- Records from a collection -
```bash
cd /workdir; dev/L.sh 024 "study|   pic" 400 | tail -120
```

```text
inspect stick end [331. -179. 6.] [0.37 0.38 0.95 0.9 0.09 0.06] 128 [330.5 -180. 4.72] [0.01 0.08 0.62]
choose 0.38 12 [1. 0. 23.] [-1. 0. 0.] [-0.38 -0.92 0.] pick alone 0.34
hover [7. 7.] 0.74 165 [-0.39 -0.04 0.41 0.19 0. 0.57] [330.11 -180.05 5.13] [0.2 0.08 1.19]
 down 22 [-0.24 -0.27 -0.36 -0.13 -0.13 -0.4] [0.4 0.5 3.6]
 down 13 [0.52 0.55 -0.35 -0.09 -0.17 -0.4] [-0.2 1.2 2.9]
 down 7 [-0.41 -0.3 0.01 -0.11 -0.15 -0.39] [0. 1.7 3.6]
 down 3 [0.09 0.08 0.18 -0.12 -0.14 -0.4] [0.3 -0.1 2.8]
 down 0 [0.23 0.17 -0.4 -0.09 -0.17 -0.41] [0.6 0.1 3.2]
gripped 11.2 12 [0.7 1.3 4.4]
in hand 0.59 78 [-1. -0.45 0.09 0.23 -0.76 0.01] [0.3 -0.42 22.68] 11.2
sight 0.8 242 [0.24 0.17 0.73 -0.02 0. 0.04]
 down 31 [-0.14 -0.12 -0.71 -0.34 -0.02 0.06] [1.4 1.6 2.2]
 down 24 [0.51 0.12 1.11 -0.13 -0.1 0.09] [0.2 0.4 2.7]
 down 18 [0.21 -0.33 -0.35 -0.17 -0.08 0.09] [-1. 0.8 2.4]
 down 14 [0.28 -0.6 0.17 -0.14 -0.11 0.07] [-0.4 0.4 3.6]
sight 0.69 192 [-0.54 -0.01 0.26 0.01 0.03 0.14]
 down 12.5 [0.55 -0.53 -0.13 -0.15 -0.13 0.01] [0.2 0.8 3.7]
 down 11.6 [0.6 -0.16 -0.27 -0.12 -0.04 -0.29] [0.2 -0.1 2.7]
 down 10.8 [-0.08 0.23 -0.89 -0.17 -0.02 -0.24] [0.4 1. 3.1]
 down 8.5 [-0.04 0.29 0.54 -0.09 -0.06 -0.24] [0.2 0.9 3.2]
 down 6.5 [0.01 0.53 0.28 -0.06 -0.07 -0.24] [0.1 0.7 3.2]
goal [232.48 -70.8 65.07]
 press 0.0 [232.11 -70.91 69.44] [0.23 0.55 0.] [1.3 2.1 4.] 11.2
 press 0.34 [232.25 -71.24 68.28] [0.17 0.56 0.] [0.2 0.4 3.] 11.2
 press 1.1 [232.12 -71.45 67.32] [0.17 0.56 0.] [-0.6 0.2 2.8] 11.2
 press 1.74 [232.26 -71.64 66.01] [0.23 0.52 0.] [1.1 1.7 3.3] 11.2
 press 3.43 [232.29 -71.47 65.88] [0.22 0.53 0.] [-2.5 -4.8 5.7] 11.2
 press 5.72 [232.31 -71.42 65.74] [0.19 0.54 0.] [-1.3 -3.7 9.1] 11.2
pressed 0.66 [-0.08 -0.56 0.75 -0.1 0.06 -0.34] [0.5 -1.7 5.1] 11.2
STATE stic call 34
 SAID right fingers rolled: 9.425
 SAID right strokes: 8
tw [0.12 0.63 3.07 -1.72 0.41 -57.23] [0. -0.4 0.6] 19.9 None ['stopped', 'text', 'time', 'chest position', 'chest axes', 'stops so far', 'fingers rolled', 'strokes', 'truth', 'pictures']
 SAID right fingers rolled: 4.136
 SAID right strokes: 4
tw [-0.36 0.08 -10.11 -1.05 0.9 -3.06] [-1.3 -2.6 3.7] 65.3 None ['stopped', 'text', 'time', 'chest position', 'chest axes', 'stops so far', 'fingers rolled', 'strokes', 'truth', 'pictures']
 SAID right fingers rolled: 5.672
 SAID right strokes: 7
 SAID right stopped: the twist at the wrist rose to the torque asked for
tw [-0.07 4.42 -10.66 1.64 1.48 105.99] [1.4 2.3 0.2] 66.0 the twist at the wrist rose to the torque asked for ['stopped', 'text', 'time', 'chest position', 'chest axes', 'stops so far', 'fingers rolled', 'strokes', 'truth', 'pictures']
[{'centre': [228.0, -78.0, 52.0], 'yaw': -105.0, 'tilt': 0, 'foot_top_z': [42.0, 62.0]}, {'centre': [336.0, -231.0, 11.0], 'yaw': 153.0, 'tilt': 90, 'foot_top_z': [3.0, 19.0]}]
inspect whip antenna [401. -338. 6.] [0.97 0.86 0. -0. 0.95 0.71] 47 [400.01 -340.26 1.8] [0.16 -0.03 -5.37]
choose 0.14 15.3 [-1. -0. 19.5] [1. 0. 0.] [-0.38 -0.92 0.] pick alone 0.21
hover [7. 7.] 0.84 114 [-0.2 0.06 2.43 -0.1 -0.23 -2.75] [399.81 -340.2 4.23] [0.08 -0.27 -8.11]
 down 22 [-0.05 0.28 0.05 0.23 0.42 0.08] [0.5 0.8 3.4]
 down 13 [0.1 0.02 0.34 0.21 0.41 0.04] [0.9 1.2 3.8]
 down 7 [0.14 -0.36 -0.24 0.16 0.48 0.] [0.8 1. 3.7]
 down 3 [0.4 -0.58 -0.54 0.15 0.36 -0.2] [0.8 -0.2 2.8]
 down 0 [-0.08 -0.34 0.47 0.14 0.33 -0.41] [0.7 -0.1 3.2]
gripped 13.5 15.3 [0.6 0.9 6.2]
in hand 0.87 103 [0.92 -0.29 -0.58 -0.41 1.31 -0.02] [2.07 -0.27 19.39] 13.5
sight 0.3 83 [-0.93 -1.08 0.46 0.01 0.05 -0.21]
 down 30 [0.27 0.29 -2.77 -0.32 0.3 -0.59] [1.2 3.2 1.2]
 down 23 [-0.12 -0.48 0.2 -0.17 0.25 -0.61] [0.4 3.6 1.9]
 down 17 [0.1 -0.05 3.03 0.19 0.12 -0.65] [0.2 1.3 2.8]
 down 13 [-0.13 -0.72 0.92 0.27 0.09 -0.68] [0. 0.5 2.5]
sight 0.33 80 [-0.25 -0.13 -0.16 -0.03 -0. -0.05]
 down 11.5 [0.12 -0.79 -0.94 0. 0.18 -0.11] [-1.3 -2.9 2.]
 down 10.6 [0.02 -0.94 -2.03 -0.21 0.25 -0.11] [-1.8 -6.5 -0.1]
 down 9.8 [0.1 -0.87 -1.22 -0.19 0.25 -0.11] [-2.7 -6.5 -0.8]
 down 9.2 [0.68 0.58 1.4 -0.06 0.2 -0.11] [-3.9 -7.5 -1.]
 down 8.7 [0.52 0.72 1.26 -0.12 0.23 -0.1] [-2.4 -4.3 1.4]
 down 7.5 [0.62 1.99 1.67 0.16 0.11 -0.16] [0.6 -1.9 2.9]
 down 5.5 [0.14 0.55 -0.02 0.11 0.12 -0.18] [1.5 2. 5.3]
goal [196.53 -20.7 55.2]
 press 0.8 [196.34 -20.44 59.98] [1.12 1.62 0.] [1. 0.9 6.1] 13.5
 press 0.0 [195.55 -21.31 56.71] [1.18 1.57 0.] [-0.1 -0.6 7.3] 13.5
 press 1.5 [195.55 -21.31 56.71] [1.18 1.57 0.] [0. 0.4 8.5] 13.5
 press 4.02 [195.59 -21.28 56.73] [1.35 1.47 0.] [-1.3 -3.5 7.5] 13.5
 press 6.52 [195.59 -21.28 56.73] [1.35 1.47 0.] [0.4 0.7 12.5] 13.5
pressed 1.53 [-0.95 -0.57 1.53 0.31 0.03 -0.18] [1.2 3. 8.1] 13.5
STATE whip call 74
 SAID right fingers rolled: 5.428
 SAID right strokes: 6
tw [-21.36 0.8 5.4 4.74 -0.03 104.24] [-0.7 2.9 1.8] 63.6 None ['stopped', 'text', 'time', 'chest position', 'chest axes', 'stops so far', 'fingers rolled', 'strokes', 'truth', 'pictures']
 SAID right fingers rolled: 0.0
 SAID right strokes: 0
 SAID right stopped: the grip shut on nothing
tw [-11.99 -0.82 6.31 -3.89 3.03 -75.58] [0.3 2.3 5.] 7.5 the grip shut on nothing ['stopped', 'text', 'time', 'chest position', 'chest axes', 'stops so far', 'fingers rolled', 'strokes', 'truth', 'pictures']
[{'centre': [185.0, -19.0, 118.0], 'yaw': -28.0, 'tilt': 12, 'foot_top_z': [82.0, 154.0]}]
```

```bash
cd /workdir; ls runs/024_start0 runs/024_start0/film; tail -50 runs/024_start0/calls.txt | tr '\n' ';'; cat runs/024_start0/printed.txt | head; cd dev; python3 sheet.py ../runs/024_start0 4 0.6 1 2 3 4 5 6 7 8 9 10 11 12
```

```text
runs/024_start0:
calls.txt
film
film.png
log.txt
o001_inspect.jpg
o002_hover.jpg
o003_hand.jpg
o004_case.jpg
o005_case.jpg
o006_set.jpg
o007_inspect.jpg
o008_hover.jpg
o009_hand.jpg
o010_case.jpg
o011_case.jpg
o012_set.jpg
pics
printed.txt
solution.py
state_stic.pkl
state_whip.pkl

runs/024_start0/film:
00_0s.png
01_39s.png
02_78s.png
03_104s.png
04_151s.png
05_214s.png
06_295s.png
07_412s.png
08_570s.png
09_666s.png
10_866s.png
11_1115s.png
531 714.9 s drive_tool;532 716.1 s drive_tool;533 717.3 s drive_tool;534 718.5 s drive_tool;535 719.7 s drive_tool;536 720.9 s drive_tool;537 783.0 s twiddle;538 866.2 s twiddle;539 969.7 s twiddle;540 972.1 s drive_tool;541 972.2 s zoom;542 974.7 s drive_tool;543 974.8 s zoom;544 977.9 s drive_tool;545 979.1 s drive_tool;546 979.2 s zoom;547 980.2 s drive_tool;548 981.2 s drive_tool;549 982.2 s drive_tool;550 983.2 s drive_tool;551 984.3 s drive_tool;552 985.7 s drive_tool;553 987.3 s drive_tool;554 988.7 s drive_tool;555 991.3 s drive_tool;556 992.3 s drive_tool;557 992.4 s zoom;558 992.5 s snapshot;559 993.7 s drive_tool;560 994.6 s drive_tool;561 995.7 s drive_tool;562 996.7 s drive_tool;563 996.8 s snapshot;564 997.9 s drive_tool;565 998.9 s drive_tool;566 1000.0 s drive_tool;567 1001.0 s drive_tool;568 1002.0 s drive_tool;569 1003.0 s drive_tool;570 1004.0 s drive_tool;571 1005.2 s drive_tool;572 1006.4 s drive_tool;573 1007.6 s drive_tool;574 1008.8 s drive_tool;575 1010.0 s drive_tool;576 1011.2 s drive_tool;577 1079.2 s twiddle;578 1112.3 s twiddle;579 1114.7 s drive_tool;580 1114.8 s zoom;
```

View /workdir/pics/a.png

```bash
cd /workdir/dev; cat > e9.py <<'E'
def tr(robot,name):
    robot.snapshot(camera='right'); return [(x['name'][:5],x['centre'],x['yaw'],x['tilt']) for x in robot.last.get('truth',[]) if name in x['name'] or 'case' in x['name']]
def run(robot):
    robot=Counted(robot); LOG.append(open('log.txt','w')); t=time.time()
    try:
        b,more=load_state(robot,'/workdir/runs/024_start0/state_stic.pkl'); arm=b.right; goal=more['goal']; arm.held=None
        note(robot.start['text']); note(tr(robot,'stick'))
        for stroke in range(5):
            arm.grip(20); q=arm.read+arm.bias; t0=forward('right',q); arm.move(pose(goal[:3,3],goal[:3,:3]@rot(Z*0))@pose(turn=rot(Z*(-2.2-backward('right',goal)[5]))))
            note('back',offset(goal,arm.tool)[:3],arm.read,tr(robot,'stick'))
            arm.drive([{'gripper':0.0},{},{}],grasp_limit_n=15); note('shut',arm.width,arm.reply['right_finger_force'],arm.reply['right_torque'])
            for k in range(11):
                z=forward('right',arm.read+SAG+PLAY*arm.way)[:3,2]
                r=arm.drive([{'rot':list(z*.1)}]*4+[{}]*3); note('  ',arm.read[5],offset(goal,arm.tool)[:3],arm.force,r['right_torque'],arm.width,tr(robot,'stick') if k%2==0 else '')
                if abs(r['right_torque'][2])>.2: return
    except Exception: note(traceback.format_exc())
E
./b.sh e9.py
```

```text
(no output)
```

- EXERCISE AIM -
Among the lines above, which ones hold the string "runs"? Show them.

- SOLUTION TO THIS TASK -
cd /workdir; ls runs/024_start0 runs/024_start0/film; tail -50 runs/024_start0/calls.txt | tr '\n' ';'; cat runs/024_start0/printed.txt | head; cd dev; python3 sheet.py ../runs/024_start0 4 0.6 1 2 3 4 5 6 7 8 9 10 11 12
runs/024_start0:
runs/024_start0/film:
        b,more=load_state(robot,'/workdir/runs/024_start0/state_stic.pkl'); arm=b.right; goal=more['goal']; arm.held=None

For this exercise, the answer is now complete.